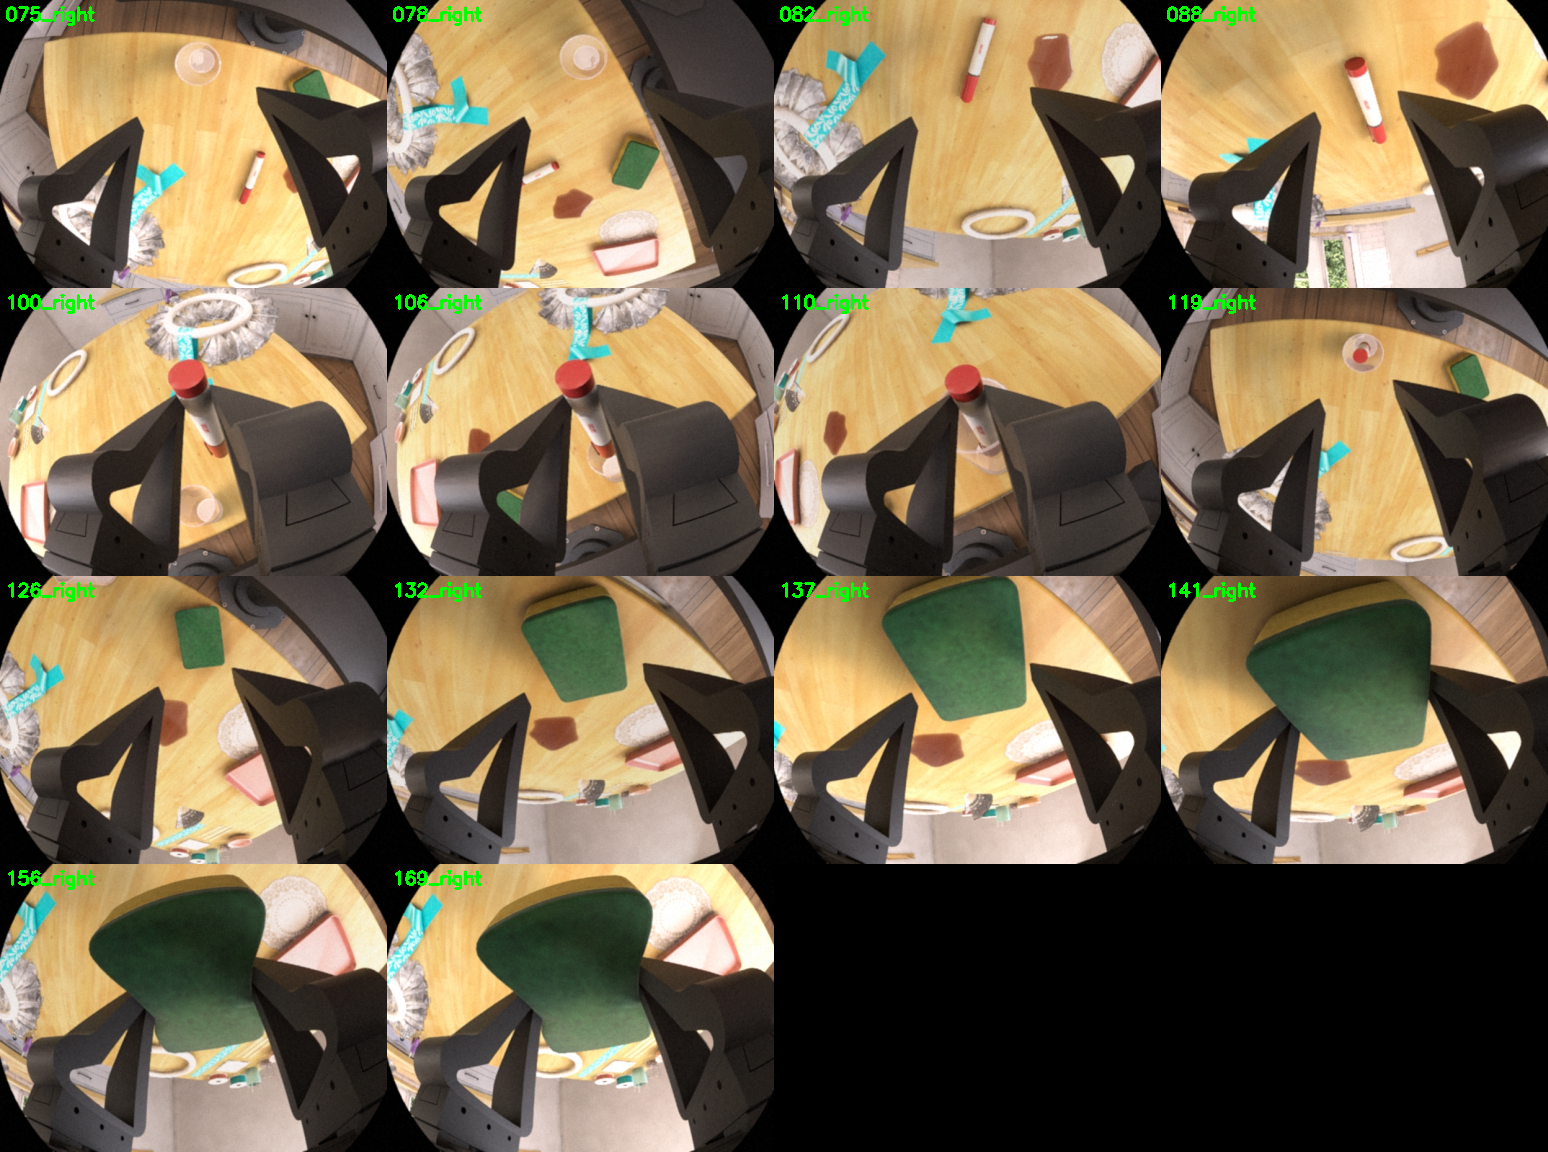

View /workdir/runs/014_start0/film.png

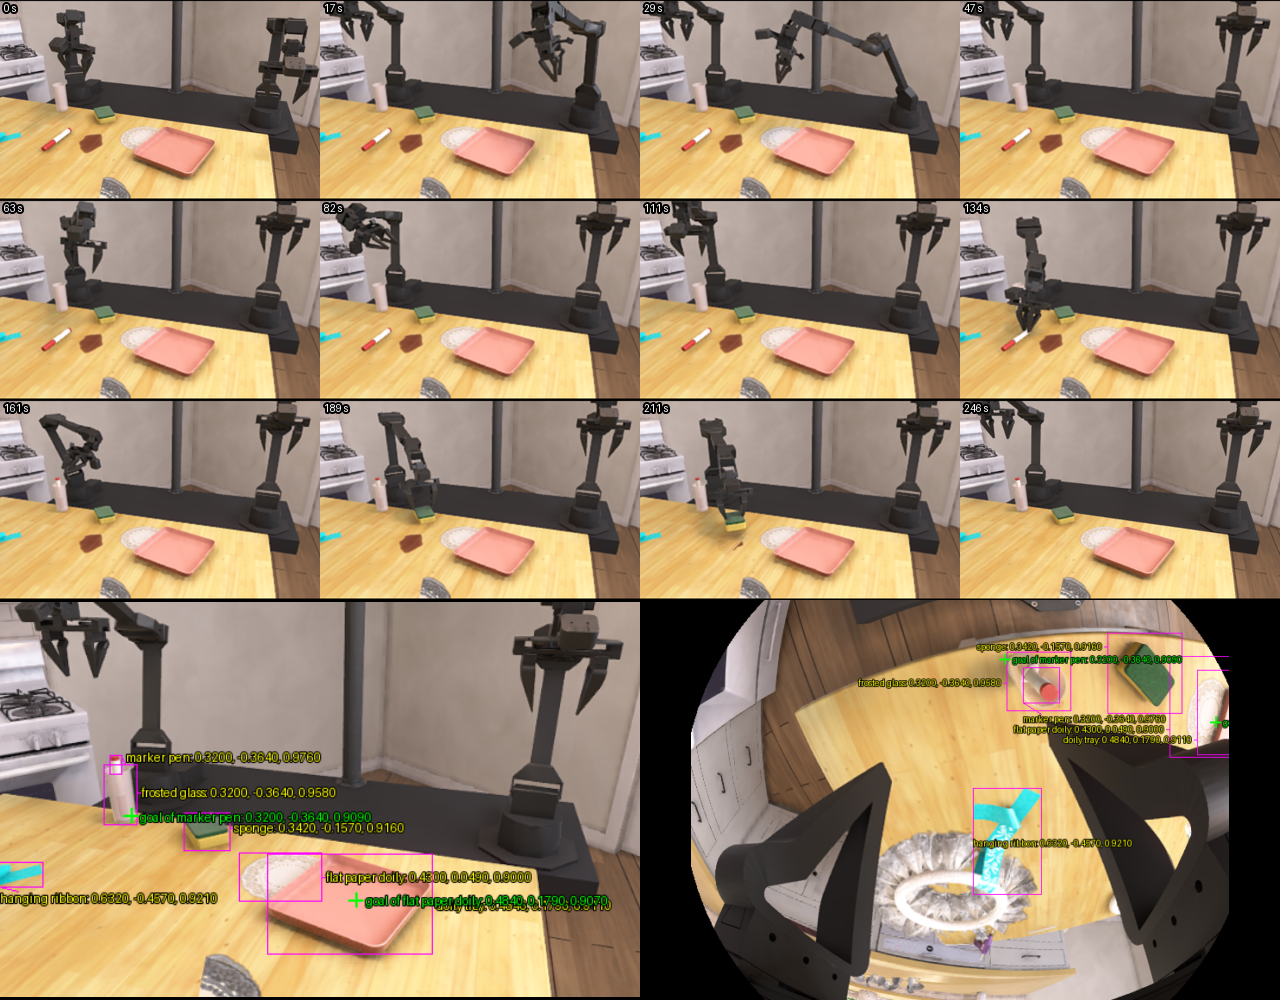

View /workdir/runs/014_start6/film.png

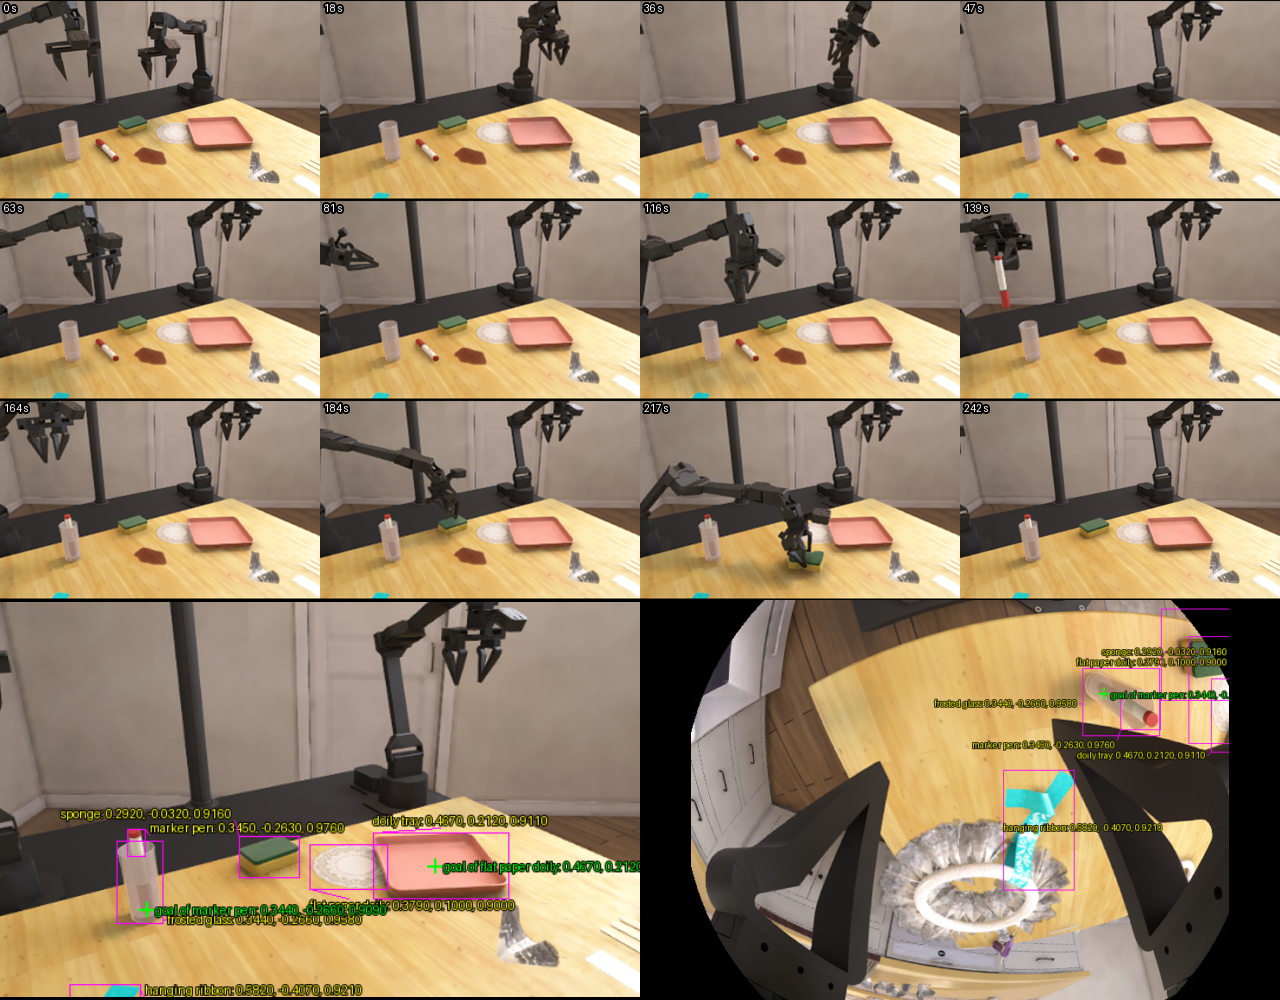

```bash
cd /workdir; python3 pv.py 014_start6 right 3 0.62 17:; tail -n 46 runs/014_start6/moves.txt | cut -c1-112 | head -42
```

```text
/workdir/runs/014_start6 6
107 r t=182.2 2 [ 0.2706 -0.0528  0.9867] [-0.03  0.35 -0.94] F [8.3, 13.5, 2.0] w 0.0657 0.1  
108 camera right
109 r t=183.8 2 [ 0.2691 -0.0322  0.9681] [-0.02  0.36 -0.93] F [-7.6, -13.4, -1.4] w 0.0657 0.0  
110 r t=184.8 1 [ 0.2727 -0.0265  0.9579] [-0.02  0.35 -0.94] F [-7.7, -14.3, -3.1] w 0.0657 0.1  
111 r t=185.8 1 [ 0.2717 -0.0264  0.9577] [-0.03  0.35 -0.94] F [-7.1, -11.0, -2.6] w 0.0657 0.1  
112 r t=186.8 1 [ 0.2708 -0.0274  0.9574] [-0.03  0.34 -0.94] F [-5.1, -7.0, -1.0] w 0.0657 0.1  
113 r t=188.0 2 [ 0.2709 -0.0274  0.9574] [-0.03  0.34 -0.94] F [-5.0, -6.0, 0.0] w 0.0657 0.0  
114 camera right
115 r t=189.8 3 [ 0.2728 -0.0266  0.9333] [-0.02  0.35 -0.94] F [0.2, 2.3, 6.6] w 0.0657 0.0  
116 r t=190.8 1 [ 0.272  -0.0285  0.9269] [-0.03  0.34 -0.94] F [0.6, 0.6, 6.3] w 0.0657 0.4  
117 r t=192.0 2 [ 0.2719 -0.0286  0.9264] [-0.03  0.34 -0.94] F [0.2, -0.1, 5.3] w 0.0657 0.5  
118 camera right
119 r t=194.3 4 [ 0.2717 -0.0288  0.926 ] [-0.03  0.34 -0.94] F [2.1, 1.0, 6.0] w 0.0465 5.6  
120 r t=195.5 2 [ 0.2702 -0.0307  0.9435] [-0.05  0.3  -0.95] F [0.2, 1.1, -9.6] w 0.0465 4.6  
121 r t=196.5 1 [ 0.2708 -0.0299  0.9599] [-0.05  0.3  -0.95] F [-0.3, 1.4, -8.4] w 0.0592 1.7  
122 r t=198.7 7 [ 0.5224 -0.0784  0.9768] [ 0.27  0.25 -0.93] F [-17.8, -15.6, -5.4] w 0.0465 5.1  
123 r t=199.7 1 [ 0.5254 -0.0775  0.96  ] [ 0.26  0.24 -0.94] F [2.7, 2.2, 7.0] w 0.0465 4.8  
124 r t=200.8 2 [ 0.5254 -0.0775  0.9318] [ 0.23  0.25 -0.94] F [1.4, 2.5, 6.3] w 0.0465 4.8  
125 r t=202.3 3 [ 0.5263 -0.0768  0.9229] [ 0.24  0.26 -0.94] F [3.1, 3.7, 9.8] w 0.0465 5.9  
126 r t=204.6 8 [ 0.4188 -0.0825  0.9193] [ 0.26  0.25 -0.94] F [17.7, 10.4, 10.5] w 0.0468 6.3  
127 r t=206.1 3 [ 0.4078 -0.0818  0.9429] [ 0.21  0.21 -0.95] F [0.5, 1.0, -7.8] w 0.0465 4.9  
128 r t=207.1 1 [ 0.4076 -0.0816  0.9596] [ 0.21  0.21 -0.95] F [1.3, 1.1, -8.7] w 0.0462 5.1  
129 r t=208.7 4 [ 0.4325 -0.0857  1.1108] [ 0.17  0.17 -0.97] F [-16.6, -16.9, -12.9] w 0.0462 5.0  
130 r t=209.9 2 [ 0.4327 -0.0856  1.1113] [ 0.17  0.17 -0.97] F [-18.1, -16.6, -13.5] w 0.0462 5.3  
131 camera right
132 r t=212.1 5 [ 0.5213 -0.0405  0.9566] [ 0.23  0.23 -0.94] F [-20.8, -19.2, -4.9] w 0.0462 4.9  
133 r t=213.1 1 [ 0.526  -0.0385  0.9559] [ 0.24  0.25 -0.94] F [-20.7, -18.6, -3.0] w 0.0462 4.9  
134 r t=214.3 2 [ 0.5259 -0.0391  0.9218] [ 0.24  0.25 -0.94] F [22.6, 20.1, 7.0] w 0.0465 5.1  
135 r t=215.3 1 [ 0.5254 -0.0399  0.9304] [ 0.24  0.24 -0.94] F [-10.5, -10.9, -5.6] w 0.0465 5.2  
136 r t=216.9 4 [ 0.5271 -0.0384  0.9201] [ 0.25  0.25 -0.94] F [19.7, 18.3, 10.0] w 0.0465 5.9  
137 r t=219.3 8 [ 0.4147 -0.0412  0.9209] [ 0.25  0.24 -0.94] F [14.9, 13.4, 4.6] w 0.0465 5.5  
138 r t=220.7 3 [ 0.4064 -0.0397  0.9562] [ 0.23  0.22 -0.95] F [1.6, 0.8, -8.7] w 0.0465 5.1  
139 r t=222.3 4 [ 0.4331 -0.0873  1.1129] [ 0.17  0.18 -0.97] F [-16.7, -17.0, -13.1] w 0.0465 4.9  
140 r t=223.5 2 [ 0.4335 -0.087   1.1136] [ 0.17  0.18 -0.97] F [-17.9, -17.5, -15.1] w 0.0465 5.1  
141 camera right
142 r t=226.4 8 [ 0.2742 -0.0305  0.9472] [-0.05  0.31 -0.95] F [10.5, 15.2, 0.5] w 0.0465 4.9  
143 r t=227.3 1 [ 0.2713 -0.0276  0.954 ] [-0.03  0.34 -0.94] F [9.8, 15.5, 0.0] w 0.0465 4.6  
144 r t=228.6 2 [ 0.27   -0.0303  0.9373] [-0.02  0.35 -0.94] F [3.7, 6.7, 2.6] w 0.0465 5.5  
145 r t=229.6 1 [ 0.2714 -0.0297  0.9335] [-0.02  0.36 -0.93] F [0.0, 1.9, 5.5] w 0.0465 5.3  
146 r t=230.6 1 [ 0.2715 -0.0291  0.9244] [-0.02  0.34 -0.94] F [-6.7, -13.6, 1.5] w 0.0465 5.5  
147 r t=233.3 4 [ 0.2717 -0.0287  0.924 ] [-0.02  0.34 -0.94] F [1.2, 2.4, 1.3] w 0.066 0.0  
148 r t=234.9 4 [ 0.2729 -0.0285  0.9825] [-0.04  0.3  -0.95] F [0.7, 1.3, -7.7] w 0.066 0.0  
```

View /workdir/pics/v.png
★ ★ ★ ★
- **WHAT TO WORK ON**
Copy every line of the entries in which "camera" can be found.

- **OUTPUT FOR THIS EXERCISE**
108 camera right
114 camera right
118 camera right
131 camera right
141 camera right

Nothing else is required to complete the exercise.